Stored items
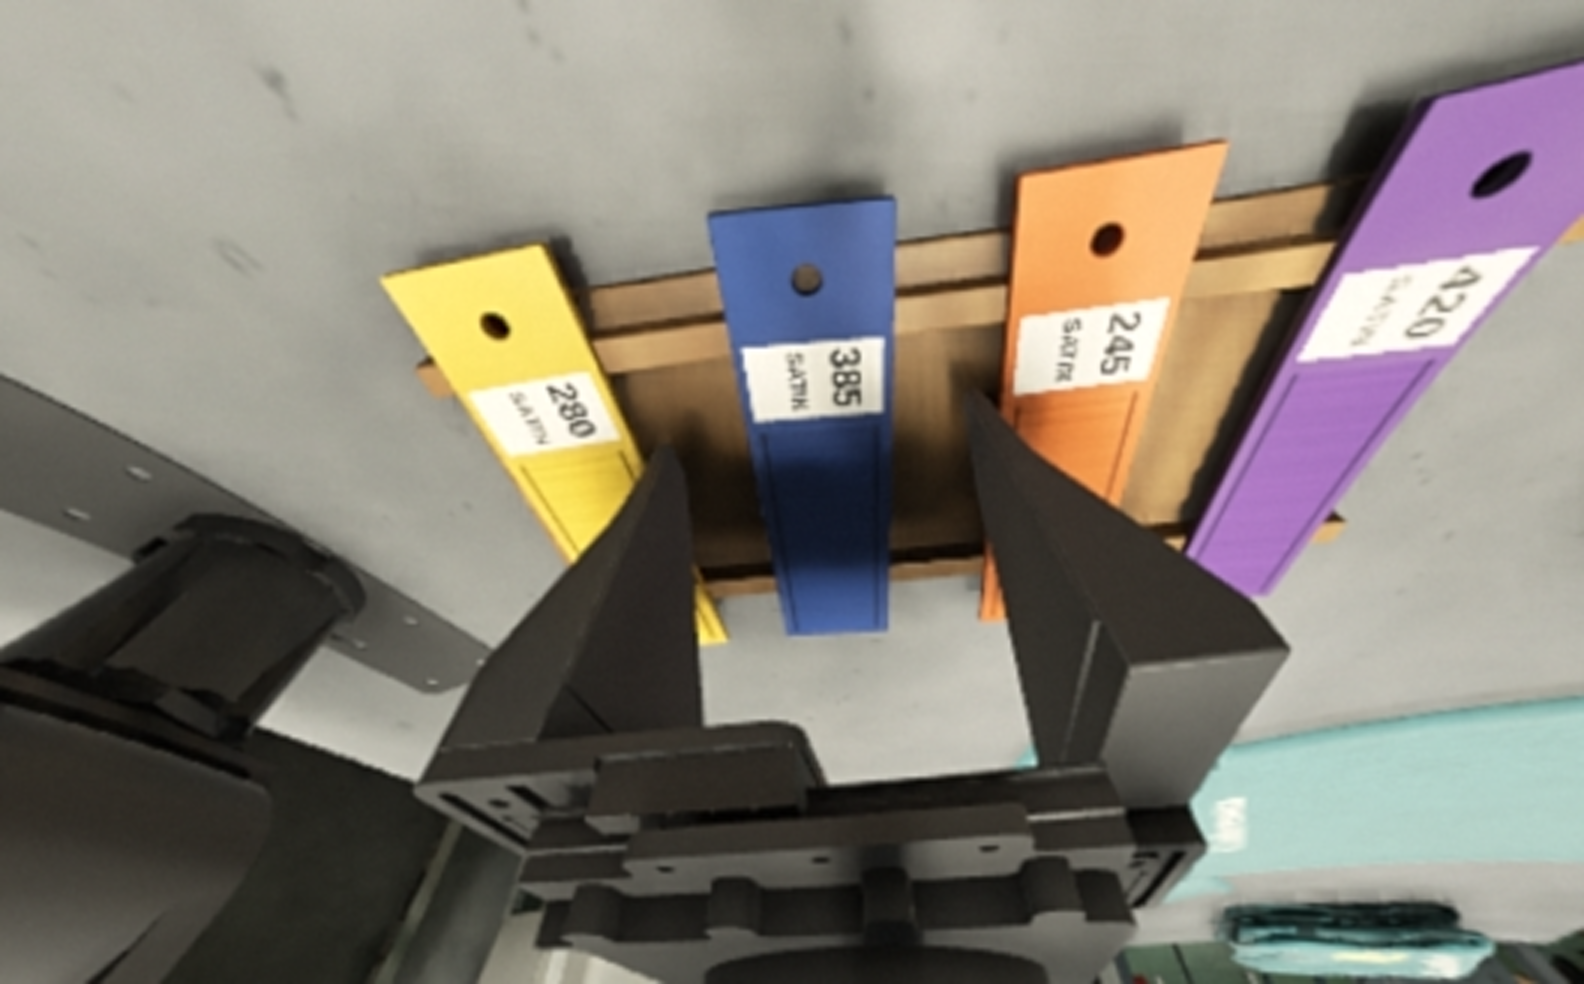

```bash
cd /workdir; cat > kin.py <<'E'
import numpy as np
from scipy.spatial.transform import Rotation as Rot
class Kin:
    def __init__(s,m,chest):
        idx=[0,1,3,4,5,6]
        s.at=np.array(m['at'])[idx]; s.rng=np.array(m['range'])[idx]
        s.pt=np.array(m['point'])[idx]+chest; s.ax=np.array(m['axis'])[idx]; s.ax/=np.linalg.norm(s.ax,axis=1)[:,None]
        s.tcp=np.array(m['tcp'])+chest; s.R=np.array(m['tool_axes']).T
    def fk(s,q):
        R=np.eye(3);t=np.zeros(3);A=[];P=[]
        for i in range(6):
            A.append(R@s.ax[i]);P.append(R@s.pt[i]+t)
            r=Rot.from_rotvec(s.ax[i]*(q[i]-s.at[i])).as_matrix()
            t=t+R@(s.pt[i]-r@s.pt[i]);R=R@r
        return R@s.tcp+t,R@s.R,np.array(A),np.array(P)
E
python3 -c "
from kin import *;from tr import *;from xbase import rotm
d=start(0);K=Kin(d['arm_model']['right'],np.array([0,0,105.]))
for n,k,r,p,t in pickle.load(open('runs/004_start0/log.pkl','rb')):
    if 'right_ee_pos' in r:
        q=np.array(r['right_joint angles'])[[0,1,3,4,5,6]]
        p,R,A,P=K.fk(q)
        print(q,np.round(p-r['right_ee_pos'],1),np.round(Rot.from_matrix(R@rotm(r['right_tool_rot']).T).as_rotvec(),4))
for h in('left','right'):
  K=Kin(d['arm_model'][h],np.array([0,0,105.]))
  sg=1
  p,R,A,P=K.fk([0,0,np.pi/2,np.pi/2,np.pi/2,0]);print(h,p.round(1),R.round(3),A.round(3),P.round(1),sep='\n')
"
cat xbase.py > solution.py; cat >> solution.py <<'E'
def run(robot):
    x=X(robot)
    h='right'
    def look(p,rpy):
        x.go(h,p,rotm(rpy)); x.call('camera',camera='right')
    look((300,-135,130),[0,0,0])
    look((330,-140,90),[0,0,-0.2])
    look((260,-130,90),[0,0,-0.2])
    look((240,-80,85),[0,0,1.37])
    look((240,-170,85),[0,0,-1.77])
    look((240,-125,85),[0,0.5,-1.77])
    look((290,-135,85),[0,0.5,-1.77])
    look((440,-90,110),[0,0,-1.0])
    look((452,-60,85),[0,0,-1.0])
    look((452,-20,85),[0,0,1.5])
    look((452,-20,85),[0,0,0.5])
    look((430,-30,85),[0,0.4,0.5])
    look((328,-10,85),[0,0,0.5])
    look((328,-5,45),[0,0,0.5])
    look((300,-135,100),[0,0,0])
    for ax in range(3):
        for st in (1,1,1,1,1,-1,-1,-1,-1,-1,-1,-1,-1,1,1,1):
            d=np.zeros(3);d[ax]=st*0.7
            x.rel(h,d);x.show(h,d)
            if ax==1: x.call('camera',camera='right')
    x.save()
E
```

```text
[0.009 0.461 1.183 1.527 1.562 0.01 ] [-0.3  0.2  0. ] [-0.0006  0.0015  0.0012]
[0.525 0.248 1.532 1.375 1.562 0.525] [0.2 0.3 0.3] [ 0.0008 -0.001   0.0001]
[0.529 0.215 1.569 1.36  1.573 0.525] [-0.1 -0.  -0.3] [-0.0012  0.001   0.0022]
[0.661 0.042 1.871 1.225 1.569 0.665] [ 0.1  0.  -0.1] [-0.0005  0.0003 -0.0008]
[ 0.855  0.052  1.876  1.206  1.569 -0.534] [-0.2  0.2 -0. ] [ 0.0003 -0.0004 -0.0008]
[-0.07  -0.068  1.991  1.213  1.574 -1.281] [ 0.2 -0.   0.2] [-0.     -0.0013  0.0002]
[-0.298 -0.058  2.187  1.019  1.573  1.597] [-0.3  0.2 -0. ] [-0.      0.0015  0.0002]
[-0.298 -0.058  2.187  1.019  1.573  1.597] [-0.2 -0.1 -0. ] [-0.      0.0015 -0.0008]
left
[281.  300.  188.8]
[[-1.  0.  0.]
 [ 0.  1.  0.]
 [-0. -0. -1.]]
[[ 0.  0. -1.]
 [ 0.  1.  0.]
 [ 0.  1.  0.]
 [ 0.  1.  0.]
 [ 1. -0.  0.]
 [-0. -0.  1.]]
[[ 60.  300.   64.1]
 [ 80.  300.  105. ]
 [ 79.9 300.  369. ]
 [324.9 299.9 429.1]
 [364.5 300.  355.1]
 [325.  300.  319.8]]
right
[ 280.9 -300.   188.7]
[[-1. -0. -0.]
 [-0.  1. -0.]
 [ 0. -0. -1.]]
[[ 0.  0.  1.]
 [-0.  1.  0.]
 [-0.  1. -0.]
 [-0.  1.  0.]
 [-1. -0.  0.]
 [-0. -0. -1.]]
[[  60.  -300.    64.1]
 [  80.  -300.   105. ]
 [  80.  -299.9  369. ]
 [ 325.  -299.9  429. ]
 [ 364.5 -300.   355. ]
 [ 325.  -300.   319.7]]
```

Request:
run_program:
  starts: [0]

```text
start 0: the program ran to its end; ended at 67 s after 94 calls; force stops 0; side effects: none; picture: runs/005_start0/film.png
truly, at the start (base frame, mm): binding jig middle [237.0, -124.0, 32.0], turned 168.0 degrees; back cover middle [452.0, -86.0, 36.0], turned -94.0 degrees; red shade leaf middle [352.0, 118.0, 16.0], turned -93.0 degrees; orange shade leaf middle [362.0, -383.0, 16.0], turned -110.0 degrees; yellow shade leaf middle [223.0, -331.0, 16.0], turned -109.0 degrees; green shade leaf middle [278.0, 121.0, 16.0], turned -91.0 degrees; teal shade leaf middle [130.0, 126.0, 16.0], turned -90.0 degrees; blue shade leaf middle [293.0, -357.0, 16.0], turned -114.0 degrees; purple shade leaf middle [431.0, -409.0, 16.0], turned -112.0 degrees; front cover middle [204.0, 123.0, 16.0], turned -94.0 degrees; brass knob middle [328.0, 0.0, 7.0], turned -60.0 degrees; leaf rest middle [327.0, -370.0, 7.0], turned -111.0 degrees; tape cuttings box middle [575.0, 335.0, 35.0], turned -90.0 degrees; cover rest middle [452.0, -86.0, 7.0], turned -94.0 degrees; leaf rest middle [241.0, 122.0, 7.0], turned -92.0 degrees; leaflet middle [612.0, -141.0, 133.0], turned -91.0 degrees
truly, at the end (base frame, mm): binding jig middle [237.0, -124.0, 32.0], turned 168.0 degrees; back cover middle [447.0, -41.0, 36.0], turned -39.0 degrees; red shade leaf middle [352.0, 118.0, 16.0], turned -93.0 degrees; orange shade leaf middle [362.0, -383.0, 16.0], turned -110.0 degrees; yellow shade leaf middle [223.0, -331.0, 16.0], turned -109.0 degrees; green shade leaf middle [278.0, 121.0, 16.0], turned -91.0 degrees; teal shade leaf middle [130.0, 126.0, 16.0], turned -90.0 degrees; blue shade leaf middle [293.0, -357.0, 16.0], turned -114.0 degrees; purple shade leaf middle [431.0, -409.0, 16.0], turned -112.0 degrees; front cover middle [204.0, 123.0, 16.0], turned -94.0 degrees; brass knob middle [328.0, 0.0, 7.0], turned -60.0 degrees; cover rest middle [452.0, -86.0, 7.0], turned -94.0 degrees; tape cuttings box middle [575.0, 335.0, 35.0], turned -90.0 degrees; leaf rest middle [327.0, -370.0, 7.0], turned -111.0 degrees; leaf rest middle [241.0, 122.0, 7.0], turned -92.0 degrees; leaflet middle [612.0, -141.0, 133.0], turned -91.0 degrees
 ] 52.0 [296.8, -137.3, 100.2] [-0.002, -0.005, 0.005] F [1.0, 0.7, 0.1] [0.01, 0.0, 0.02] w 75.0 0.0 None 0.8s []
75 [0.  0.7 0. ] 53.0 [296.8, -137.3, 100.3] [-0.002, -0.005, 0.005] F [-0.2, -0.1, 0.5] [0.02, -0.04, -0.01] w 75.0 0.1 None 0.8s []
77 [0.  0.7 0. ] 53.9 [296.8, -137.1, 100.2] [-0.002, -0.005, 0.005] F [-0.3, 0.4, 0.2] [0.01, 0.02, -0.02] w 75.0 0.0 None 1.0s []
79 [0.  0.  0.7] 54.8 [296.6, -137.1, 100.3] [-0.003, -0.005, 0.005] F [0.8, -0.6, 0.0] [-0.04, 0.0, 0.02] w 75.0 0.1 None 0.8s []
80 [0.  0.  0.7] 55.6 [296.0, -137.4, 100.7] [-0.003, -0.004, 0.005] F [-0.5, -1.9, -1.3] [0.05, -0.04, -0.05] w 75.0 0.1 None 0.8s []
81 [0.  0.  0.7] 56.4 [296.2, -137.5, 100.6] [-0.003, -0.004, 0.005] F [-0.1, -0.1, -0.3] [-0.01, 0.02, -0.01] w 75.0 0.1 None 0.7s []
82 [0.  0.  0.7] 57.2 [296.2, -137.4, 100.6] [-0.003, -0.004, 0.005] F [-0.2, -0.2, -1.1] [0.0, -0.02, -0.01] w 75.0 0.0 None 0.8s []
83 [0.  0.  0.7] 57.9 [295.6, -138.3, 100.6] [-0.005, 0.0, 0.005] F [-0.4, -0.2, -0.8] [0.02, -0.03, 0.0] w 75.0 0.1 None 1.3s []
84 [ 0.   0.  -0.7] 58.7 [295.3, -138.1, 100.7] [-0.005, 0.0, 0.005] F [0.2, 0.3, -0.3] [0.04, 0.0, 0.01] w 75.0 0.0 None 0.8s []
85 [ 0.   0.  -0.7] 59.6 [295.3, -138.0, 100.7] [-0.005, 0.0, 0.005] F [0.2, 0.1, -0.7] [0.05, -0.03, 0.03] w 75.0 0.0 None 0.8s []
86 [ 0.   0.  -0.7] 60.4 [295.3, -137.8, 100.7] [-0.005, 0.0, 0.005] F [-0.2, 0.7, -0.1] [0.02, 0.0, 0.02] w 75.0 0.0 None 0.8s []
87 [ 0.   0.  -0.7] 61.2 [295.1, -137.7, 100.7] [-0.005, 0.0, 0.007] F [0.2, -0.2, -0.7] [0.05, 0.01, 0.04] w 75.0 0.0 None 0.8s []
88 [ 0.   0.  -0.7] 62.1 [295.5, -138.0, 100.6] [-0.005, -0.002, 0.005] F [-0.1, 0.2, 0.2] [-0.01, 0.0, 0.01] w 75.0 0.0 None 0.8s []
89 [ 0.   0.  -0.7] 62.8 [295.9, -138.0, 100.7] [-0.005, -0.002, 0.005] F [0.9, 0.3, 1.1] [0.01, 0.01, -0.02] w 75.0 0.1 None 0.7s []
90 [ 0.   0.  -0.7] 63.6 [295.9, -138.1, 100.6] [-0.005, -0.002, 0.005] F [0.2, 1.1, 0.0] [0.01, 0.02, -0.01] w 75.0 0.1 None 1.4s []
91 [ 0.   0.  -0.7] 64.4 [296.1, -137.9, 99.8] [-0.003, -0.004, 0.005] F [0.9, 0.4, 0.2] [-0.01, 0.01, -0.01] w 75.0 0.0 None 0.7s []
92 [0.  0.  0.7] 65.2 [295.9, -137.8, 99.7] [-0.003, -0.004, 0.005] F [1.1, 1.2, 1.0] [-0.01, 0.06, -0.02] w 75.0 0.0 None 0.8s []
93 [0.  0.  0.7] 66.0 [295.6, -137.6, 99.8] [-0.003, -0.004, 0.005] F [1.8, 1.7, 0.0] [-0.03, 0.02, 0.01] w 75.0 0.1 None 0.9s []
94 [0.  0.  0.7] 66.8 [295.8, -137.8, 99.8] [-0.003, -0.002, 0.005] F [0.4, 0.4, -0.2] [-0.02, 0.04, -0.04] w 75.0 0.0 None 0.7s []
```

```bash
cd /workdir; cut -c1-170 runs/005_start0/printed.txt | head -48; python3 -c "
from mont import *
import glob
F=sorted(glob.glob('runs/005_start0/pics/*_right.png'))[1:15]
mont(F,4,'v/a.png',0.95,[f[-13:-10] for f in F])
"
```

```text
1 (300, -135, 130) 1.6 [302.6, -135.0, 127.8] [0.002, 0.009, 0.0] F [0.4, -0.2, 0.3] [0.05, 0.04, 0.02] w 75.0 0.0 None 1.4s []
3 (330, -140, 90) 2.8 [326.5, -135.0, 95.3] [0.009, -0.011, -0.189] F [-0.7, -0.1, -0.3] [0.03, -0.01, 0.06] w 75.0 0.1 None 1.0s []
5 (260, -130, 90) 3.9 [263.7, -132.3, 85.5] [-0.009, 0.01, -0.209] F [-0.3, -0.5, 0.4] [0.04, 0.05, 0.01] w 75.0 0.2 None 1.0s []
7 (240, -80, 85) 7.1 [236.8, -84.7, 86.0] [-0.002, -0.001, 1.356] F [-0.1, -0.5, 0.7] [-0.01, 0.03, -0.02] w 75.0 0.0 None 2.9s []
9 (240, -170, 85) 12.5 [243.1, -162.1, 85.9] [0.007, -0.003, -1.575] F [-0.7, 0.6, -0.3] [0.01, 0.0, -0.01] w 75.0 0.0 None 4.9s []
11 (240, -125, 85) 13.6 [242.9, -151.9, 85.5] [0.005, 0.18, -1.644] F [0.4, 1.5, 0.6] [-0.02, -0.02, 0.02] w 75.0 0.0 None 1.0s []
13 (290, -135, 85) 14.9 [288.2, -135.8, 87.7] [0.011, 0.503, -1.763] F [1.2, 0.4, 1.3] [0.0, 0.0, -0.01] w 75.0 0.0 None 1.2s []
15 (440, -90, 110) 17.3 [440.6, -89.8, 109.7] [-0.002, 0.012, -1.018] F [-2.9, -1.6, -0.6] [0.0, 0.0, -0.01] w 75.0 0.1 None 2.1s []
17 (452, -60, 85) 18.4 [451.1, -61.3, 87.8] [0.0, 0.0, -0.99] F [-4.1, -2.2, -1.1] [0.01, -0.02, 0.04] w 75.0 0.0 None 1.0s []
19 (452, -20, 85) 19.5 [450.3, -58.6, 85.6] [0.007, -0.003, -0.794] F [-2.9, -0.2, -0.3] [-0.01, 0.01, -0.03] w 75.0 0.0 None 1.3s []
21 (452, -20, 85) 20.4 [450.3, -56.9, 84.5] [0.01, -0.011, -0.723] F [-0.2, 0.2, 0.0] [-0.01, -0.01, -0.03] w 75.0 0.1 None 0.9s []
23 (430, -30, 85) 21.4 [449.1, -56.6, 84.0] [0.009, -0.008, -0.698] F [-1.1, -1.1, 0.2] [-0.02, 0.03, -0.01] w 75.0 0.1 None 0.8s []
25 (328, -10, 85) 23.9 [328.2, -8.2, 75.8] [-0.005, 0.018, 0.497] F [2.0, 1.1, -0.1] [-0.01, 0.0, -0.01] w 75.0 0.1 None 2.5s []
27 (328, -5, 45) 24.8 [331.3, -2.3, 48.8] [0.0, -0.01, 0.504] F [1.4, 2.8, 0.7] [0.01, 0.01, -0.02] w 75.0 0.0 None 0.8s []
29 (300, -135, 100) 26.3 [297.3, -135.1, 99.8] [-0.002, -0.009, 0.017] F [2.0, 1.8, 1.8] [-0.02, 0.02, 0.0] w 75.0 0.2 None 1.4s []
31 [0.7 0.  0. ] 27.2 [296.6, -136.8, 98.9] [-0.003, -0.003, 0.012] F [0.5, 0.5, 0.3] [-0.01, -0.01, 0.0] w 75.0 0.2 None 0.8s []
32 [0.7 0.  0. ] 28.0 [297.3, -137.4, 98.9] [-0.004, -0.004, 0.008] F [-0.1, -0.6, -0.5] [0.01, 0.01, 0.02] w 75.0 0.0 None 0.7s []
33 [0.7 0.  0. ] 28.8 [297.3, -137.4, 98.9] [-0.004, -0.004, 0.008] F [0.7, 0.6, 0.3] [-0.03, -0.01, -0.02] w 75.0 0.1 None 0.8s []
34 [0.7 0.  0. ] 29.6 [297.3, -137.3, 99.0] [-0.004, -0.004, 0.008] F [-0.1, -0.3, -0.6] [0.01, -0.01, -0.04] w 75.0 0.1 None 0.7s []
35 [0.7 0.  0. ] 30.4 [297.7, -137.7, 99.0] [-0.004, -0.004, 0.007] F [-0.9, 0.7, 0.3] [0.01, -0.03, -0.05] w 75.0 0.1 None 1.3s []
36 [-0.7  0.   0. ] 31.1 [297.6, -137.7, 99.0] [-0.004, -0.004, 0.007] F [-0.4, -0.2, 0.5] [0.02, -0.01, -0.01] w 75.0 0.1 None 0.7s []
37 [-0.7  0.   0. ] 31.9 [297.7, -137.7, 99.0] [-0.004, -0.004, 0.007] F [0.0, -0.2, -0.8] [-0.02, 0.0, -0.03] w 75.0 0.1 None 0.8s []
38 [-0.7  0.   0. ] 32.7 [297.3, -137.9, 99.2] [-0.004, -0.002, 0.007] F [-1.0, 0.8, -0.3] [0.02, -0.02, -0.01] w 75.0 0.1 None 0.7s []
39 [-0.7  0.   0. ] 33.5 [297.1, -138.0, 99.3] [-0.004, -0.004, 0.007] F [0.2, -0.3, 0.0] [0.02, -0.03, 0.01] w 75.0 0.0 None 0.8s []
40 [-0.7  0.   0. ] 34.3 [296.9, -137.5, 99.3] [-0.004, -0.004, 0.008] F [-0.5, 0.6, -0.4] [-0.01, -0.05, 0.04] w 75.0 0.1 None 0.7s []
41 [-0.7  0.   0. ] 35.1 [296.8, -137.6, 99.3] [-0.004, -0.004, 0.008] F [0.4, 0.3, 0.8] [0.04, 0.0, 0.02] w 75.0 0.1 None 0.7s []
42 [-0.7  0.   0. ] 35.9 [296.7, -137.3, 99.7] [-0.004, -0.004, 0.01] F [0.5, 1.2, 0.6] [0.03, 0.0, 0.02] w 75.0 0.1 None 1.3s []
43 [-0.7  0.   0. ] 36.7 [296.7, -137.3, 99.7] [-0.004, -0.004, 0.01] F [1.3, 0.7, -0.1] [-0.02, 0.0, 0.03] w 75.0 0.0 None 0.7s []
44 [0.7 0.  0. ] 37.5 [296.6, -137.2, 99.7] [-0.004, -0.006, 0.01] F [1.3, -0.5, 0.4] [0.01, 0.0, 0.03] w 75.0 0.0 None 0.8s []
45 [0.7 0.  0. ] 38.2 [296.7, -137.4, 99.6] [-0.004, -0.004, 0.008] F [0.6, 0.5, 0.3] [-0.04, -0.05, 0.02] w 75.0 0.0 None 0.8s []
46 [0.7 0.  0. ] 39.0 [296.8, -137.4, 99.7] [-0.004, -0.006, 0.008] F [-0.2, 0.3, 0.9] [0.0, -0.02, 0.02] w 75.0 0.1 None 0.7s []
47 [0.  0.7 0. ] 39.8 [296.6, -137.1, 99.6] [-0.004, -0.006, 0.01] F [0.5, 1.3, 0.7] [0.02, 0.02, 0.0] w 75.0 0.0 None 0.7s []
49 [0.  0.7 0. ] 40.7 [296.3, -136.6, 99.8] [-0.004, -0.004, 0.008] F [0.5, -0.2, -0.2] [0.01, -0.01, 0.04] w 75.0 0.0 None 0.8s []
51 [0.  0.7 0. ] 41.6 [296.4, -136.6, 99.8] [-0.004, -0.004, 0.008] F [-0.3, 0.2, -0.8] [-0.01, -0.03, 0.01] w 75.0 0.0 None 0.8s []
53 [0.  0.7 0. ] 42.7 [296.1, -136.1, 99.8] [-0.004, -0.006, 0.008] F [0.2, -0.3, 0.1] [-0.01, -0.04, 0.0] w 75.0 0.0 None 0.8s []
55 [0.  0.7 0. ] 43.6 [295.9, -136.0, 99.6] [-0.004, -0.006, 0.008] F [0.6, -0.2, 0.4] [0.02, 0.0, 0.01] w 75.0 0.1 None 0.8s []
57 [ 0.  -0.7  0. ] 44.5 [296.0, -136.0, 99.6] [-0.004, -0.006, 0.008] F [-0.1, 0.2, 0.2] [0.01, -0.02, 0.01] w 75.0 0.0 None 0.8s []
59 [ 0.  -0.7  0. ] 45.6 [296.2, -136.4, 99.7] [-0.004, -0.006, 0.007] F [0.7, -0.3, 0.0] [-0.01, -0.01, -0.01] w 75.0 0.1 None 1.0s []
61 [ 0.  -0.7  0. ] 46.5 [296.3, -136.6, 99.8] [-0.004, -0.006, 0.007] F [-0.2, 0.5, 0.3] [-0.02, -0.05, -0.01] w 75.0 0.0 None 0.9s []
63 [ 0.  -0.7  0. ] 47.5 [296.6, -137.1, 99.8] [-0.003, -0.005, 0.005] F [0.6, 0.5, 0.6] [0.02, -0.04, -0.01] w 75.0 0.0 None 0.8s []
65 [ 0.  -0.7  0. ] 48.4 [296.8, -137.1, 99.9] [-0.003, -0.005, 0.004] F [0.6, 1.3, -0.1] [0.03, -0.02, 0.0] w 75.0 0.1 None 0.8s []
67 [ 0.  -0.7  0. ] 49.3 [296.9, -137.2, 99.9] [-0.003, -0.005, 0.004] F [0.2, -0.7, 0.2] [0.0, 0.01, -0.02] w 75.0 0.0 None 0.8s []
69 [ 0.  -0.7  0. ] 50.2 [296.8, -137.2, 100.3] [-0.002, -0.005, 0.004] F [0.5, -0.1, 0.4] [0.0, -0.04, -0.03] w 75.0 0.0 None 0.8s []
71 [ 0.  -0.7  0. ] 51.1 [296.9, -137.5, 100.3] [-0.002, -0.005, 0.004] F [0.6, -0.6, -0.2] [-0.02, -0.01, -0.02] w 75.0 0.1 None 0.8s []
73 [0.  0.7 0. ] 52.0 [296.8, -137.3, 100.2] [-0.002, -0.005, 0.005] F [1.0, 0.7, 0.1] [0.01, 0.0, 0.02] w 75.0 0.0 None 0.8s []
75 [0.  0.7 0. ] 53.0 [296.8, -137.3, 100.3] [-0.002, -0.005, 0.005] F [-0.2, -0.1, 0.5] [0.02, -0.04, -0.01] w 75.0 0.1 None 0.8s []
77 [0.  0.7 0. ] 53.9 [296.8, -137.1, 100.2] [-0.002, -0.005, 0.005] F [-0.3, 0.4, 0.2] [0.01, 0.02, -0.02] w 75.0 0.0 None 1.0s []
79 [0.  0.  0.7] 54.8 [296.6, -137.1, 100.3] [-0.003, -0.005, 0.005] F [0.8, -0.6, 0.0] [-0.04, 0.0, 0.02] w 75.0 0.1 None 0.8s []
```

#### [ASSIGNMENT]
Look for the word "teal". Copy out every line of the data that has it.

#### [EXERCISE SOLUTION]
truly, at the start (base frame, mm): binding jig middle [237.0, -124.0, 32.0], turned 168.0 degrees; back cover middle [452.0, -86.0, 36.0], turned -94.0 degrees; red shade leaf middle [352.0, 118.0, 16.0], turned -93.0 degrees; orange shade leaf middle [362.0, -383.0, 16.0], turned -110.0 degrees; yellow shade leaf middle [223.0, -331.0, 16.0], turned -109.0 degrees; green shade leaf middle [278.0, 121.0, 16.0], turned -91.0 degrees; teal shade leaf middle [130.0, 126.0, 16.0], turned -90.0 degrees; blue shade leaf middle [293.0, -357.0, 16.0], turned -114.0 degrees; purple shade leaf middle [431.0, -409.0, 16.0], turned -112.0 degrees; front cover middle [204.0, 123.0, 16.0], turned -94.0 degrees; brass knob middle [328.0, 0.0, 7.0], turned -60.0 degrees; leaf rest middle [327.0, -370.0, 7.0], turned -111.0 degrees; tape cuttings box middle [575.0, 335.0, 35.0], turned -90.0 degrees; cover rest middle [452.0, -86.0, 7.0], turned -94.0 degrees; leaf rest middle [241.0, 122.0, 7.0], turned -92.0 degrees; leaflet middle [612.0, -141.0, 133.0], turned -91.0 degrees
truly, at the end (base frame, mm): binding jig middle [237.0, -124.0, 32.0], turned 168.0 degrees; back cover middle [447.0, -41.0, 36.0], turned -39.0 degrees; red shade leaf middle [352.0, 118.0, 16.0], turned -93.0 degrees; orange shade leaf middle [362.0, -383.0, 16.0], turned -110.0 degrees; yellow shade leaf middle [223.0, -331.0, 16.0], turned -109.0 degrees; green shade leaf middle [278.0, 121.0, 16.0], turned -91.0 degrees; teal shade leaf middle [130.0, 126.0, 16.0], turned -90.0 degrees; blue shade leaf middle [293.0, -357.0, 16.0], turned -114.0 degrees; purple shade leaf middle [431.0, -409.0, 16.0], turned -112.0 degrees; front cover middle [204.0, 123.0, 16.0], turned -94.0 degrees; brass knob middle [328.0, 0.0, 7.0], turned -60.0 degrees; cover rest middle [452.0, -86.0, 7.0], turned -94.0 degrees; tape cuttings box middle [575.0, 335.0, 35.0], turned -90.0 degrees; leaf rest middle [327.0, -370.0, 7.0], turned -111.0 degrees; leaf rest middle [241.0, 122.0, 7.0], turned -92.0 degrees; leaflet middle [612.0, -141.0, 133.0], turned -91.0 degrees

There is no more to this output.